I need to go back and write it the way it was supposed to be.
As someone who is not a paid author, who is just posting their work to ff.net and AO3, I have the luxury of doing that. I feel for Hussie and Rowling...they did their best, and fans should give them more credit. Andrew Hussie in particular had a game to work on, one that was compromised by the theft of a lot of the money from kickstarter by the development team. I do believe he will go into more detail about what actually happened in the epilogue. I hope he has a well-deserved rest, and that the fandom outcry hasn't gotten to him.
Probably for good. I think that but for a few weekly perusings of my Tumblr dash, my LJ/DW diaspora really is over.
The new job I started back last May has picked up. I'm actually making more money than I ever have before. For the first time since 2007, I can honestly say that I am not just living paycheck to paycheck.
My background image on my LJ is one of the concept art pics for the Bostrum Colony from TRON: Evolution. I may leave it there for a while. My default icon is Lo Pep from The Adventures of Buckaroo Banzai mythos, and will probably remain so for a while.
More later this week, when I feel up to it.
A word of advice, apropos of nothing; never pay less than twelve bucks for a bottle of sherry.
One of the sugar gliders died back in March. Laurie passed, after battling an infection for several months. We tried several courses of antibiotics, and nothing really seemed to make a dent in it. She is survived by Rorschach and Danielle, who have also been struggling with it. The vet is trying to say that age is a factor - but if what the rescuer told me is true, these little guys were a year or so old in 2009 when I got them, which would only make them about six years old now. That's middle-aged for a sugar glider - but really there is no telling how old a rescue glider is, and Val (the rescuer) had no lines on them (she does not know their pedigree, etc.) After Cessna was basically a tank and lived for twelve years, it was kind of a shock that Laurie succumbed to this. I blame this winter - it was really, really tough on them, and the insulation in this house is for shit. I had a space heater going in my room the whole time, but I still blame the fact that it got so damn cold and stayed so damn cold for months and months and months with basically no letup, even here in Texas. I'm planning on moving them upstairs into the library if it gets that bad again in a few months.

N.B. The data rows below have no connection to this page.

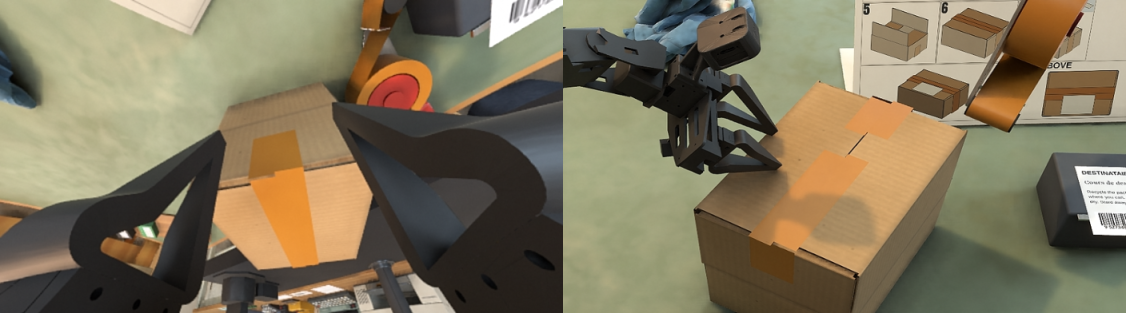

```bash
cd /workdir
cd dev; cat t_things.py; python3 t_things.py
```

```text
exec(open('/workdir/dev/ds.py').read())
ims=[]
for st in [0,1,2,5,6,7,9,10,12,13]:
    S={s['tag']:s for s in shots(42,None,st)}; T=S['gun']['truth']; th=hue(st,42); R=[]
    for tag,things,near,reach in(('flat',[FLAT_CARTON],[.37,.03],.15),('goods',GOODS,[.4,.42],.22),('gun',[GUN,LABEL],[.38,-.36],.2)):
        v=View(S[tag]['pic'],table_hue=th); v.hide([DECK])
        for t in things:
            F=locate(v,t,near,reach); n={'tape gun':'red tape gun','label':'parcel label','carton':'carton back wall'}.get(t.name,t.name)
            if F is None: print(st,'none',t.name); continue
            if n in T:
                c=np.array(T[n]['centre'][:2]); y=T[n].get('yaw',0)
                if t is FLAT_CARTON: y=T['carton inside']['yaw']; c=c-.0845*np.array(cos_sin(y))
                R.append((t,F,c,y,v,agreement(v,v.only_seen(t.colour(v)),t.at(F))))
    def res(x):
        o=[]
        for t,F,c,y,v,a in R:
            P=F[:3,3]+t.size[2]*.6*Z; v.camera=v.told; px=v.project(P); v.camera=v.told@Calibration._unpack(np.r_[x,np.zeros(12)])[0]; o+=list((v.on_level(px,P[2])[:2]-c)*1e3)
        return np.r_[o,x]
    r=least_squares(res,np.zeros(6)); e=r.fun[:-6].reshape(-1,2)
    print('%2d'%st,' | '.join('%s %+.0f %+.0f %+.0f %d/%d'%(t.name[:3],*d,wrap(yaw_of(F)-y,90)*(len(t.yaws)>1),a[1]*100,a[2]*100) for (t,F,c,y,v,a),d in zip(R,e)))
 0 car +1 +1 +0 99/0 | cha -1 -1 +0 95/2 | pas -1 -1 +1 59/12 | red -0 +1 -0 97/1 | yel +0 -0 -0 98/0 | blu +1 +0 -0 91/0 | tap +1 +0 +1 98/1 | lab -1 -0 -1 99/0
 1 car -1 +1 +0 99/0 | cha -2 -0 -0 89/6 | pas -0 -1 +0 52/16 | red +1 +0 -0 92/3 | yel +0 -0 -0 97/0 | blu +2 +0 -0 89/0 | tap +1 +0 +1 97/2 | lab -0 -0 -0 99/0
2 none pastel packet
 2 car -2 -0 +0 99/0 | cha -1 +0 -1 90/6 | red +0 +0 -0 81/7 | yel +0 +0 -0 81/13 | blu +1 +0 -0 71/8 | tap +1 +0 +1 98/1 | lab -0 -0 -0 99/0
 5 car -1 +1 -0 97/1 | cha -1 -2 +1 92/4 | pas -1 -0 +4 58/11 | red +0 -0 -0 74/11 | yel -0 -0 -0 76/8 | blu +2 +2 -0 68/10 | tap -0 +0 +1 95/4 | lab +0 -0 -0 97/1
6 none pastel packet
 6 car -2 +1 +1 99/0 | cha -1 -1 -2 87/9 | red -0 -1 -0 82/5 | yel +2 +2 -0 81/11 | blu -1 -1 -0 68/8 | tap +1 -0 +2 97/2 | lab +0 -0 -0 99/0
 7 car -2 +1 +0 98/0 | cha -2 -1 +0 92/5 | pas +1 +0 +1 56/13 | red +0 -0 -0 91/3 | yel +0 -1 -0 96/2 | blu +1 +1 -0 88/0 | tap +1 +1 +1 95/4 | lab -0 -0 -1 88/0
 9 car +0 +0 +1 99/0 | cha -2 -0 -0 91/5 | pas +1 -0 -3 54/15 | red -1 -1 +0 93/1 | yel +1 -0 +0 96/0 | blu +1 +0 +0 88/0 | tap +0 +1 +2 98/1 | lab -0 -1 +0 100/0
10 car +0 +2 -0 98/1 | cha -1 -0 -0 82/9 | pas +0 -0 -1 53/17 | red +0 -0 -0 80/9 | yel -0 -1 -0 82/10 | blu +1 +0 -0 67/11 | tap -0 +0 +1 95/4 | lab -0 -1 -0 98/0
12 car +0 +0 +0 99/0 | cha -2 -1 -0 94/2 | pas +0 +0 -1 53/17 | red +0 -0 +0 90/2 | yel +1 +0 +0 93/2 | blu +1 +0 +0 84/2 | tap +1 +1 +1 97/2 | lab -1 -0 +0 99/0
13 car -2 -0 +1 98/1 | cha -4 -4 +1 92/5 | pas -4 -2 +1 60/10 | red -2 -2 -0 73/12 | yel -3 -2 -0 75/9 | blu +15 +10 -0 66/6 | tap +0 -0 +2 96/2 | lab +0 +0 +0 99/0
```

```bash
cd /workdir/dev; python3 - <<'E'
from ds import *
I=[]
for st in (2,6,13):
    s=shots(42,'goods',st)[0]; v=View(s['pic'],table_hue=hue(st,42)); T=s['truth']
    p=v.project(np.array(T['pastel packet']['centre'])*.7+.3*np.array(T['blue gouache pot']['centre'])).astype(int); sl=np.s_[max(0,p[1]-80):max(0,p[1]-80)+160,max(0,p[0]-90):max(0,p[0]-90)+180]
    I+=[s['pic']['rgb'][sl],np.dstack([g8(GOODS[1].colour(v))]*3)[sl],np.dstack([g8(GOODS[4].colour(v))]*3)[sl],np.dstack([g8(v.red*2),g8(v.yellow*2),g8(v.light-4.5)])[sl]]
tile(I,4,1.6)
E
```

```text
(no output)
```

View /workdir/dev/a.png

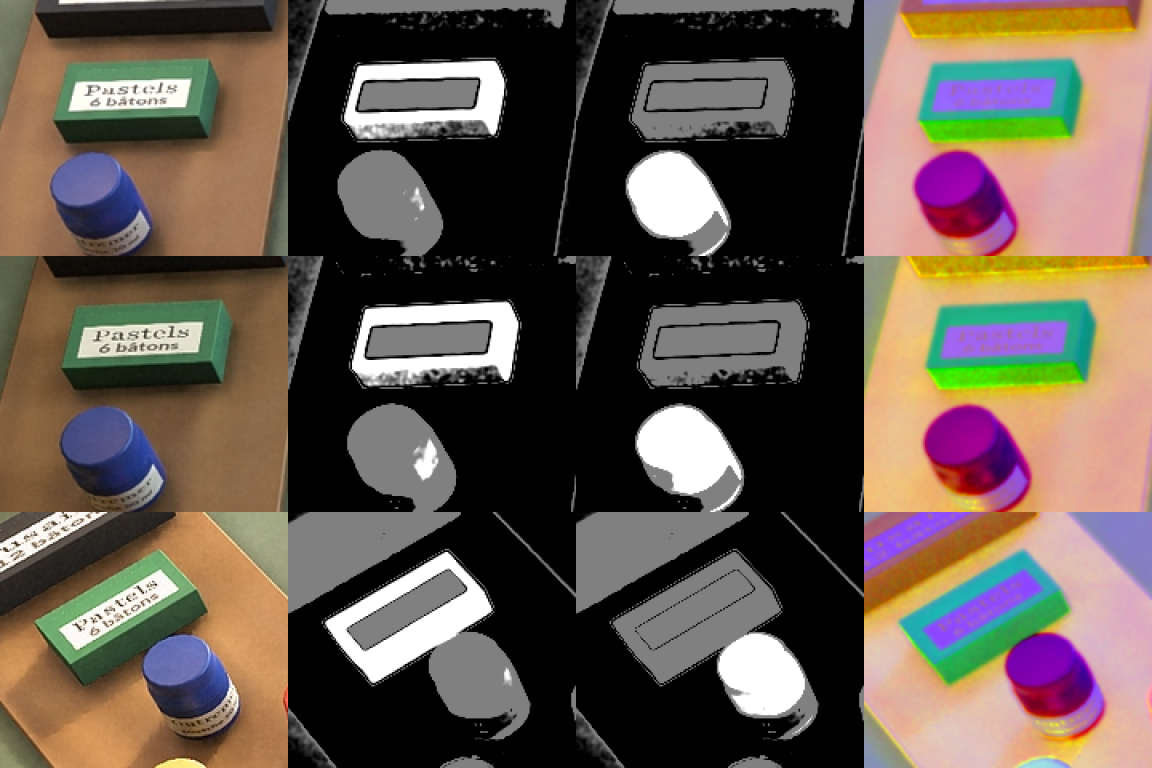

Flipside 2014 was cool. Again, we (Camp Curly) spent several weeks scrambling to get more infrastructure together in time for Memorial Day weekend. We built two more benches and a daybed from plans up on playatech, stained and polyurethaned them. I don't have any pics of the camp, as per the "no photography without express consent of everyone present" rules, but here is a pic of one of the portapotties. I promise I got its consent before taking the picture.
This summer has been okay. I haven't gotten quite as much done as I wanted on the DIY front. I still need to paint the bookcase, for example. Pics when I get it done. Roommates and I are okay otherwise.